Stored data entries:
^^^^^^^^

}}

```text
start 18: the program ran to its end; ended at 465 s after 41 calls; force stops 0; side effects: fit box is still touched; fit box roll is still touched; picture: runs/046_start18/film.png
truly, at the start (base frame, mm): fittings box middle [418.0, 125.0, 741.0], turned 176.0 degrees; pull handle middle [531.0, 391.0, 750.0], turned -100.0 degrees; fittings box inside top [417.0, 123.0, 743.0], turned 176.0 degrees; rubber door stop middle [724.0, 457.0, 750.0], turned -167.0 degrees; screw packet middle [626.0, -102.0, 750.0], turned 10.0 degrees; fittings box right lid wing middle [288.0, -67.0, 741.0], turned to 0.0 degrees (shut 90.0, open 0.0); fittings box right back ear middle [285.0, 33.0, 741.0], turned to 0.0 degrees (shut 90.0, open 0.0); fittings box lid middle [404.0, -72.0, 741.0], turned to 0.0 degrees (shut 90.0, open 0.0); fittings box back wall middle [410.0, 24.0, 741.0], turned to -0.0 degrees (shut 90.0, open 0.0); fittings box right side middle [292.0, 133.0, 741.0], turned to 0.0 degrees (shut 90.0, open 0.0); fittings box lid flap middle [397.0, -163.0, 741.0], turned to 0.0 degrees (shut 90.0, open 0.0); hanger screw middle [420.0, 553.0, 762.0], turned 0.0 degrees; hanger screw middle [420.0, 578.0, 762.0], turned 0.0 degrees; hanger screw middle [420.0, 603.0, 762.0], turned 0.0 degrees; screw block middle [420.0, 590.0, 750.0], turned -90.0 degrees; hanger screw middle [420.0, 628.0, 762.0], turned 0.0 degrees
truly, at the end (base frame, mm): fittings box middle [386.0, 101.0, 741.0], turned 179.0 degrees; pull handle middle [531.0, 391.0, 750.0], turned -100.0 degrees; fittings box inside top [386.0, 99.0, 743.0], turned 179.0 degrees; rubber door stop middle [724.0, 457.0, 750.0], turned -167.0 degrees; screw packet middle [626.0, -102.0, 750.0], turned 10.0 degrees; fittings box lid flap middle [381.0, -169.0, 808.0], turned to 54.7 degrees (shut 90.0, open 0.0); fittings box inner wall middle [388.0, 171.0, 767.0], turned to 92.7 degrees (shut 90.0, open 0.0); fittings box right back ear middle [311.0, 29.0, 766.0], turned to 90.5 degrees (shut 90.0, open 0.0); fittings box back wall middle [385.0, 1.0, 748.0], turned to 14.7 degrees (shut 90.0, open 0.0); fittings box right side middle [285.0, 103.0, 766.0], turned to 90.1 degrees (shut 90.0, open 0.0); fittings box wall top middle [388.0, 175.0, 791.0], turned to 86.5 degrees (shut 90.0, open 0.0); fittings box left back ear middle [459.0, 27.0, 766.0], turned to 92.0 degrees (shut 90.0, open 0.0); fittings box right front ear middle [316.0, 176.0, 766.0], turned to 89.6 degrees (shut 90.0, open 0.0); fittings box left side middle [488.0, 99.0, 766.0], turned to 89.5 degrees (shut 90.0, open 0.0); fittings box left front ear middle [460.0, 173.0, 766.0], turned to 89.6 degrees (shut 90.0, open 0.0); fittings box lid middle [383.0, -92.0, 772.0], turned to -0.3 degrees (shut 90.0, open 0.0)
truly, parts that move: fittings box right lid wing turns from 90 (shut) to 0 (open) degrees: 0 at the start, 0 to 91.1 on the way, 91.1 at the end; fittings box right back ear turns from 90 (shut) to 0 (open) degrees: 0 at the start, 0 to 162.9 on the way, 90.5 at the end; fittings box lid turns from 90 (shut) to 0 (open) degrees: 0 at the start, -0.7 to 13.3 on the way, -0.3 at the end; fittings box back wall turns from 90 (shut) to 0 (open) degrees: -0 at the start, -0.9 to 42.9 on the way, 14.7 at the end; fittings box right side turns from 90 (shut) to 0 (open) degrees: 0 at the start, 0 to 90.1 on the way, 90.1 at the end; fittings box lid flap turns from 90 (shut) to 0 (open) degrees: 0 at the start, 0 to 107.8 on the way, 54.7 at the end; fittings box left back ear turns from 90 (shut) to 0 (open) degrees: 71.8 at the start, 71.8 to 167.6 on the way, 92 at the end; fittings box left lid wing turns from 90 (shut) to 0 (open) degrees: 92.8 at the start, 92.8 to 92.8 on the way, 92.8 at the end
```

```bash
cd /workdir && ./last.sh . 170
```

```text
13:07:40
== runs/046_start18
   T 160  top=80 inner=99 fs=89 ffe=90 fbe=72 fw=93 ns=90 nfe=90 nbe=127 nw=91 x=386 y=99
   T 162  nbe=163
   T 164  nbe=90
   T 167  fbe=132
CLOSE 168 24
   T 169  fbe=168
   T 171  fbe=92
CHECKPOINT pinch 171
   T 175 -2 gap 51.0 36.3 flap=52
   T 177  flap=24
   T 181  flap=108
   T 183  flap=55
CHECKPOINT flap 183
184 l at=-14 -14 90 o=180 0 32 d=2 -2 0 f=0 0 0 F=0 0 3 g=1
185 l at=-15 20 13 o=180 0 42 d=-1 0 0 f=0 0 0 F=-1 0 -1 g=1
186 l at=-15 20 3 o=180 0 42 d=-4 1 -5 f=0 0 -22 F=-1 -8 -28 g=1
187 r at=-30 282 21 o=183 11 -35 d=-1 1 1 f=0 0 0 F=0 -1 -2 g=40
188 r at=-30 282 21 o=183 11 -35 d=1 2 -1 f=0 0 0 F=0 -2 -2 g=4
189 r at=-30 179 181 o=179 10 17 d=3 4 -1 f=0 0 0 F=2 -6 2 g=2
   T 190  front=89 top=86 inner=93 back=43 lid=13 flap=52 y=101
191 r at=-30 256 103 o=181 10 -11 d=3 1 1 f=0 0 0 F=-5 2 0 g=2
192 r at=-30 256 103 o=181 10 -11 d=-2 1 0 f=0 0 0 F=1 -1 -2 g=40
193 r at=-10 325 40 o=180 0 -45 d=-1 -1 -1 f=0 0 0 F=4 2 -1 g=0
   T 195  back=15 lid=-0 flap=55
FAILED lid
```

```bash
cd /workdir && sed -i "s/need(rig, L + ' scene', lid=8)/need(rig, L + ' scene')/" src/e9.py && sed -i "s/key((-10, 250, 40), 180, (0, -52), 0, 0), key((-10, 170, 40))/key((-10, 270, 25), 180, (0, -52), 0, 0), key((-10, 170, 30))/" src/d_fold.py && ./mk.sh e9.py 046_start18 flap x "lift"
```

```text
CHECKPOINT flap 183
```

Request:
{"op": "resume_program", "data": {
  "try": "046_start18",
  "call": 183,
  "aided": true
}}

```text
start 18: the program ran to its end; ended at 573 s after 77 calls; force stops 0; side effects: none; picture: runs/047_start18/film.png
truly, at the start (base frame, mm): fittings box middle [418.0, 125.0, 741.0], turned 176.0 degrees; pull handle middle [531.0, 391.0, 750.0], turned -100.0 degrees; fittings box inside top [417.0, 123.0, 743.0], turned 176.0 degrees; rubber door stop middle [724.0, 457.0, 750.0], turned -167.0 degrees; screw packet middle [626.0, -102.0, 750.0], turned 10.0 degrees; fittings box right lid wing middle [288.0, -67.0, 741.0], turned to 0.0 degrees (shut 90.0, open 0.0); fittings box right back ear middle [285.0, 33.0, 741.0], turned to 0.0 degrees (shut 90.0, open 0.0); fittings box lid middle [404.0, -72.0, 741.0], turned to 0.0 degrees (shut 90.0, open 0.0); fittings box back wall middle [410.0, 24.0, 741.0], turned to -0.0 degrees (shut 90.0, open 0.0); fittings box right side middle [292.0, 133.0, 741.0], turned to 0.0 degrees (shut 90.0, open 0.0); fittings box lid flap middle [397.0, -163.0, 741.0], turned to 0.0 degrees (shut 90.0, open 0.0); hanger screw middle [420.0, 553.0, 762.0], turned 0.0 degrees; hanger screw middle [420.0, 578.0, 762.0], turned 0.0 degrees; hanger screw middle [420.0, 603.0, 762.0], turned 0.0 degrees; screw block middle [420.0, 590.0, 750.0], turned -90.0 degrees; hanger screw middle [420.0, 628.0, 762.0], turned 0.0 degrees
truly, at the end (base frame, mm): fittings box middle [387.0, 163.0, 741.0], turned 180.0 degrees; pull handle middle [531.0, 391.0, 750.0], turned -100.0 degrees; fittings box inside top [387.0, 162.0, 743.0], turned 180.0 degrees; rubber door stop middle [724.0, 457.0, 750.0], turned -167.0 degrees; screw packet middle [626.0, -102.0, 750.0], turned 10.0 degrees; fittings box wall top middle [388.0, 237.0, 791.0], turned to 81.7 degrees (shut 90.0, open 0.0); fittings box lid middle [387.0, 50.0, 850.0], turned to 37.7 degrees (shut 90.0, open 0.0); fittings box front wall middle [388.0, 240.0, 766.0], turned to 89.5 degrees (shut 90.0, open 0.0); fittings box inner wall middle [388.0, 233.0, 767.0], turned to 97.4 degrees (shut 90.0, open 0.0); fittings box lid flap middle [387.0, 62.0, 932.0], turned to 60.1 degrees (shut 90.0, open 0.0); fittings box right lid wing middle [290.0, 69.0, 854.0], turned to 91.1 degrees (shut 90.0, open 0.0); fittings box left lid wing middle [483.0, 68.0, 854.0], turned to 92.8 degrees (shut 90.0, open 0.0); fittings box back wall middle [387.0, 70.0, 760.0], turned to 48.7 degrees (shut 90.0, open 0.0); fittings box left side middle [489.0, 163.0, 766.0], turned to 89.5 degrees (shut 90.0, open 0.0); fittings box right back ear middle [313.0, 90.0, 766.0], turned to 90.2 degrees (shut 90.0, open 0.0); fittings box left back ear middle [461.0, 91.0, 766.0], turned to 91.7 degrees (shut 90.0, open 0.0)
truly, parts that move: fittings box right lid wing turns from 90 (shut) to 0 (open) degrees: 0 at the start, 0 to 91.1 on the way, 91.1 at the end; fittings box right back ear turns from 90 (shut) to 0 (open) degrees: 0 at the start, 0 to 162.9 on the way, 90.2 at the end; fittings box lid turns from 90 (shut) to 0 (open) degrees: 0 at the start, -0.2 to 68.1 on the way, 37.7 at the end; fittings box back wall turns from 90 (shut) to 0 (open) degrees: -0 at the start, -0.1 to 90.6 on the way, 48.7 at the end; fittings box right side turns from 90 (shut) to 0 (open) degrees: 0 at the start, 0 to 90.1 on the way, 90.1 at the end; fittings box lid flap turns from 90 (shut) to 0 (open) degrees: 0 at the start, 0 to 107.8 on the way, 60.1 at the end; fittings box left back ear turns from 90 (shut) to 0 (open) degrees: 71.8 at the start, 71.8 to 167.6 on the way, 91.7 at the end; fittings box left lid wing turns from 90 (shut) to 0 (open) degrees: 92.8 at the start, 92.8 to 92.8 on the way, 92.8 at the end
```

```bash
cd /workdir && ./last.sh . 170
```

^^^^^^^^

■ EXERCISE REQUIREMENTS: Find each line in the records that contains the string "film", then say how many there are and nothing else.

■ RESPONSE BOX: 2